Tuesday, June 22, 2010

Kind of a Big Deal

Today's patch introduces the following change:
The functionality of the Vote Kick feature in the Dungeon Finder will now behave differently according to a player's history with the system. Players using the Dungeon Finder who rarely vote to kick players from a group, or rarely abandon groups before a dungeon is complete, will find that the Vote Kick option will have no cooldown. For players who frequently abandon groups or vote to kick other players, the Vote Kick option will be kept on a cooldown. This functionality will adjust itself as a player's behavior while using the Dungeon Finder changes.
This looks like a small, if welcome change that doesn't matter too much outside of the world of farming heroics for badges. Dickheads get to be dickheads less often; dickheads trying the patience of a saint will get kicked faster.

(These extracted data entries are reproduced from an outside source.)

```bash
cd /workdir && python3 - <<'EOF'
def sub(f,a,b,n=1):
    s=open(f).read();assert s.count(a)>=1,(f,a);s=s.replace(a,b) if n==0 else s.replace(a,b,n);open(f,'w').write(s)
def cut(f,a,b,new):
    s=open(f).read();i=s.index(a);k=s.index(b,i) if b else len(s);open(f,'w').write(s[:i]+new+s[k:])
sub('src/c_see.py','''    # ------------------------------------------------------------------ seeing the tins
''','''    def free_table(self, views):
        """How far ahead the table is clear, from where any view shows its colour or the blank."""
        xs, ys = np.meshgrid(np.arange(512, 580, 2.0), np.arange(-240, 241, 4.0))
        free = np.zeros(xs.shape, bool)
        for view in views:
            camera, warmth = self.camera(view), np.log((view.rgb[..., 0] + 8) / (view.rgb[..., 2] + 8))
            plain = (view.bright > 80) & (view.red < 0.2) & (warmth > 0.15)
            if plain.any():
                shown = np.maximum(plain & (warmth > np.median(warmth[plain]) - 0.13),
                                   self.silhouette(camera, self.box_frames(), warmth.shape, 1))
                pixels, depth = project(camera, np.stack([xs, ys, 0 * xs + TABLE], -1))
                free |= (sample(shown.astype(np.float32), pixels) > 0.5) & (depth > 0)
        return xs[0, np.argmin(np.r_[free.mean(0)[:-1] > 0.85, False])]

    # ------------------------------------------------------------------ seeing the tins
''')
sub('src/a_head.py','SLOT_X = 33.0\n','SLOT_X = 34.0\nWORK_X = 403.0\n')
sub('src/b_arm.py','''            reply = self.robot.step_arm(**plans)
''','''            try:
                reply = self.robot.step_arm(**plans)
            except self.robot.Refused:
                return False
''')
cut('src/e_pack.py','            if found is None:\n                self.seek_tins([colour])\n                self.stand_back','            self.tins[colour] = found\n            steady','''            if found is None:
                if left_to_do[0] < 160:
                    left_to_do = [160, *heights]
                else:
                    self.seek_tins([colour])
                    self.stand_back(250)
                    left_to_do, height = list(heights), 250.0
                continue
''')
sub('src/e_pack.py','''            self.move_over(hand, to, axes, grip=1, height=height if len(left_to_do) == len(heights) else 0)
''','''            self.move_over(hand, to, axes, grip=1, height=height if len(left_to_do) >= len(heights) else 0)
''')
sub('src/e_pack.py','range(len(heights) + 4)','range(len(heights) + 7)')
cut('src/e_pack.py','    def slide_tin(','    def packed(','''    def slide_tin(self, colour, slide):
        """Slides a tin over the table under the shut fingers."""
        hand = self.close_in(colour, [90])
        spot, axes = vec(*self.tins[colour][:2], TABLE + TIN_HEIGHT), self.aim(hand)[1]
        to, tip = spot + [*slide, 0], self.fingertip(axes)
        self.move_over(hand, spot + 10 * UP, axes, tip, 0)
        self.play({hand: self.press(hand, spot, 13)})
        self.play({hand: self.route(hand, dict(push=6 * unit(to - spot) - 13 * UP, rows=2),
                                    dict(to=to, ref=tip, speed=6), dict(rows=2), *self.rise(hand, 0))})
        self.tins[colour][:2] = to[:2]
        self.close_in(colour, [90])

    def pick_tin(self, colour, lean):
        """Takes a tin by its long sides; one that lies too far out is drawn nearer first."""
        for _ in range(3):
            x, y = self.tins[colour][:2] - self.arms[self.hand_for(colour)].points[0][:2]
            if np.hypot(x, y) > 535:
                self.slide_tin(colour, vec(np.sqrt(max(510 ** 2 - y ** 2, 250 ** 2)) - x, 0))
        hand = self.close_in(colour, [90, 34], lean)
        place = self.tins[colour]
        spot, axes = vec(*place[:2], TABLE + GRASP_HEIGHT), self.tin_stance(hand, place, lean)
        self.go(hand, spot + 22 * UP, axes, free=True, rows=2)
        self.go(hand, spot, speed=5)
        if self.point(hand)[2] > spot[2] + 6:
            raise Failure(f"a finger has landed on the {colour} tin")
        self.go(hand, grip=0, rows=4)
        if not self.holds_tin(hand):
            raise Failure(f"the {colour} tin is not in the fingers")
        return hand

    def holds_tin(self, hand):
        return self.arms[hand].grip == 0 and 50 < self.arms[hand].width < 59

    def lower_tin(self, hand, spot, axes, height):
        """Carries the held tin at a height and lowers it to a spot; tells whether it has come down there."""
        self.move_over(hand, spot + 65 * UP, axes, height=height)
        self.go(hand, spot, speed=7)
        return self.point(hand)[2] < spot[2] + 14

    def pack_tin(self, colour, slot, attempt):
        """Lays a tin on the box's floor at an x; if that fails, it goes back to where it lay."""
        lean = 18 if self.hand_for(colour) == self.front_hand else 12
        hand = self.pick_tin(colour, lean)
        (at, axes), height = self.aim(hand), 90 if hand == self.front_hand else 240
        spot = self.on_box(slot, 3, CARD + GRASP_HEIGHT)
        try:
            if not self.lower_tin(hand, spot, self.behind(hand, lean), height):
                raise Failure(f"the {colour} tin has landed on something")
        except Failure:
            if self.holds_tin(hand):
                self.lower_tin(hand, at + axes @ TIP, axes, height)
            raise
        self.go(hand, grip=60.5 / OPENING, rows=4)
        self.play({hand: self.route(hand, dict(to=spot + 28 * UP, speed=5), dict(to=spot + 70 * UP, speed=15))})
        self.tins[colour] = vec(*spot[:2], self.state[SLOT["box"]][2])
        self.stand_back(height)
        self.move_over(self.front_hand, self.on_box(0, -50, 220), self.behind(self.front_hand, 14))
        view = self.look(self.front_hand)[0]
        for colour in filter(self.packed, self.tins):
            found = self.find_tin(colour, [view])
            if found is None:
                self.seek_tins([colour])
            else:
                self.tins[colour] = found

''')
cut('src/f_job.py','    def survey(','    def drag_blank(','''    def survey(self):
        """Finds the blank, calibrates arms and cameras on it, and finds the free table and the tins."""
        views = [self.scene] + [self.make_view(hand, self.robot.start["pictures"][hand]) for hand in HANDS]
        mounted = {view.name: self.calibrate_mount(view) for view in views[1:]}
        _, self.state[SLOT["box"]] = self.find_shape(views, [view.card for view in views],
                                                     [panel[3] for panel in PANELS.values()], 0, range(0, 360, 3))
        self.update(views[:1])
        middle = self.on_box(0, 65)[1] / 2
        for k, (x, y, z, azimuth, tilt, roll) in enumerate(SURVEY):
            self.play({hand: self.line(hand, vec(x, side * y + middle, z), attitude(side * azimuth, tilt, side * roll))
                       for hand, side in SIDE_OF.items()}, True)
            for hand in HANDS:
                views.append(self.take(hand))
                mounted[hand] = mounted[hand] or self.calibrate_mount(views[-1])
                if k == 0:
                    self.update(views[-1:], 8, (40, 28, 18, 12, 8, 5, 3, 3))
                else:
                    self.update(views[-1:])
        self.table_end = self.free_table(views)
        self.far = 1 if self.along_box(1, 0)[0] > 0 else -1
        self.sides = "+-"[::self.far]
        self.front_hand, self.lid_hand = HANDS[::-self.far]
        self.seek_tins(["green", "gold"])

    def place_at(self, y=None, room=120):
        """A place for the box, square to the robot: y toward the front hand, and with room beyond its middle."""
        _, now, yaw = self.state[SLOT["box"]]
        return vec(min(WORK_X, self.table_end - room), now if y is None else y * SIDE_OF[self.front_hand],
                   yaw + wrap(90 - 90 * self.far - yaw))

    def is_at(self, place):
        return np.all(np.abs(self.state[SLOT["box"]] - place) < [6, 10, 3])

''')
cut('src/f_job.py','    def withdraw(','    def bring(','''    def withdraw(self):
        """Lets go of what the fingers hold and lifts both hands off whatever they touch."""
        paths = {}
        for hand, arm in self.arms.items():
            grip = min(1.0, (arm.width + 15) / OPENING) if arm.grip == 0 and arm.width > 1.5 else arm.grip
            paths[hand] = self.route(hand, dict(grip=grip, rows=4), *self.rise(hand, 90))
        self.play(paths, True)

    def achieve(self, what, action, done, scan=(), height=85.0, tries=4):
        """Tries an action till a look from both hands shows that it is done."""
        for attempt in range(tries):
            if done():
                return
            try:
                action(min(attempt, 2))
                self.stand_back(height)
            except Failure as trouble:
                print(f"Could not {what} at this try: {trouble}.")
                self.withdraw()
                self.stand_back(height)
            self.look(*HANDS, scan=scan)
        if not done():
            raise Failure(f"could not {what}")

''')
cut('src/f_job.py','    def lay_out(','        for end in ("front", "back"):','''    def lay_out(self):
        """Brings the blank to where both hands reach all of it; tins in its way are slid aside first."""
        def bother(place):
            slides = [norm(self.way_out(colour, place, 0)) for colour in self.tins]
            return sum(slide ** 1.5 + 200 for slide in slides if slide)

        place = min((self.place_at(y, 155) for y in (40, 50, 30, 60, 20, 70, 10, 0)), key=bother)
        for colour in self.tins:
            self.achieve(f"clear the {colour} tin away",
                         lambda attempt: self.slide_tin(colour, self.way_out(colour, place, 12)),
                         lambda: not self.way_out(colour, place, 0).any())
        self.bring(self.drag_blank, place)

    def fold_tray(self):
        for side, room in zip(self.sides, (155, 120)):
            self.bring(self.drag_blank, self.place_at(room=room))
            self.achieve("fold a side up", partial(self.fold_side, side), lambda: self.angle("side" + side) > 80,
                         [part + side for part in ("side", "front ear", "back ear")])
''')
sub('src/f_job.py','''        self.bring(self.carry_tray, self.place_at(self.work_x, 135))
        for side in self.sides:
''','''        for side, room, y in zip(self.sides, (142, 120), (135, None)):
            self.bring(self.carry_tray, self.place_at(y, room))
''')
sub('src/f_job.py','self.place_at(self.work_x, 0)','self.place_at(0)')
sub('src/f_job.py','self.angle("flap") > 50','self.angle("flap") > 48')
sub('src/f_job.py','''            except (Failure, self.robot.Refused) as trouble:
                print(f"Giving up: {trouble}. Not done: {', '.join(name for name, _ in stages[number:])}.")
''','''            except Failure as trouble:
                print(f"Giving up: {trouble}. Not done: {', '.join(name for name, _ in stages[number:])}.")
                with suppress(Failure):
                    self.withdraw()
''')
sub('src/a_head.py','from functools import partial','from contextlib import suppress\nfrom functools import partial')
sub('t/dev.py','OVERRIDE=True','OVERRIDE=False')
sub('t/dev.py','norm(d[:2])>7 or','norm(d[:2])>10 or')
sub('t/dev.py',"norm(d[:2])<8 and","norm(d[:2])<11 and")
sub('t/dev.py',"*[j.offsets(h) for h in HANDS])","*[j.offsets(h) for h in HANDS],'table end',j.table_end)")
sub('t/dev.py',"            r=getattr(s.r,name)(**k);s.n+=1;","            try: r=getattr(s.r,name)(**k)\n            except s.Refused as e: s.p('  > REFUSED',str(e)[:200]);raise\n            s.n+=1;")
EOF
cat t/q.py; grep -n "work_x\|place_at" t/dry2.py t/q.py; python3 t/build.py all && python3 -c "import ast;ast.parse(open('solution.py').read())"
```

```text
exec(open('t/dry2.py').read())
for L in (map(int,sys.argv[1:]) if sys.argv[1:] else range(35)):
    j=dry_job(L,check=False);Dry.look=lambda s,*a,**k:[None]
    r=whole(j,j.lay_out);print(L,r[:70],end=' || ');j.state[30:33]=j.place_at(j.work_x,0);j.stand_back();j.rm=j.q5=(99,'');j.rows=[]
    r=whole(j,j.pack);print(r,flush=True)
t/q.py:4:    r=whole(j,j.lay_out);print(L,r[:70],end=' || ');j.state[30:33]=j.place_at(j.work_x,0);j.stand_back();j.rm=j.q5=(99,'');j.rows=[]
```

Why is this a big deal? The Dungeon Finder tool and random daily rewards made forming random 5-mans simple and reliable, and added a new layer to the social interactions of WoW gameplay. Before the cross-realm tool was introduced, players relied on friend lists, guilds and trolling general to do a daily, and were socially constrained by the relatively small world of their single realm and their reputation within it. Now, groups are throw-away formations: You're unlikely to run into the same people twice unless you're back-to-back farming, and even then a repeat match is uncommon.

Forming a random group creates some behavioural constraints (tanks must hold threat, healers heal, DPS need to not suck, and not ass- or face-pull), and Vote Kick helps players enforce those constraints, but to date, there's very little feedback in this mechanism: you kick or don't kick, get kicked or don't get kicked, and the choice has been purely human.

Let's take an example: you're in a group with a DPS who's barely holding his own, not using interrupts or dispels, and generally failing. The group's going to make it, but this one DPS is essentially being carried. Do you:
A) Kick the fail DPS and get someone you won't be carrying, or just 4-man it.
B) Keep going, but berate the DPS in party chat. Maybe they'll leave, maybe they'll improve, but who cares: they're bad anyway.
C) Keep going, say nothing, suck it up, get your badges.
D) Keep carrying, offer suggestions in whispers of ways the DPS can improve.

(FWIW, I'll typically opt for C or D depending on the circumstances and how much I'm chatting in guild or on vent.)

Until now, there's no game difference between any of the options. Gameplay is identical whether you choose A, B, C or D. With the Vote Kick change, there's an obvious incentive to avoid A: if you over-use the kick when you don't really need it, you won't have it available when that shitty Retadin turns up as the tank and asks who has a tanking spec.

There's also, now, a more subtle incentive not to use option B: there may be a saint in your group who never uses the Vote Kick, but finds your carping irritating, and decides to shut you up. Real ID may end up making this even more of an incentive if you can form cross-realm groups with real life friends.

In other words, there's now a meta-game mechanic that penalizes behaving like a dick. In itself, this is kind of a big deal, but it's not a really big deal yet.

It gets to be a really big deal when there are game mechanics that penalize behaving like a dick, that reward 'desirable' behaviour, or that cause changes in the environment based on covert analysis of what you do beyond the trivial mechanics of quest phasing and faction reputation changes.

An example of how this might work is a new realm type: Pv?, where the indigenous response (think capital city guards) to PvP is algorithmically determined by the behaviour of people in that zone over time. Starter zones where lowbie-gankers are dealt swift high-level player justice become heavily game-world-reinforced zones where lowbie-ganking spawns hostile elites. Combat zones where heavy inter-faction fighting gets reinforced by matching (or balancing) numbers of faction-relevant NPCs.

Another example: Phased zones that only appear based on appropriate good (or bad) play: a complex, covert algorithm combining reputations, kill counts, recent kill counts, time spent in groups, time spent in raid zones, herbs gathered or recipes learnt.

I doubt WoW will be the game to implement adaptive game mechanics of this nature, but the Vote Kick change is definitely a step in that direction.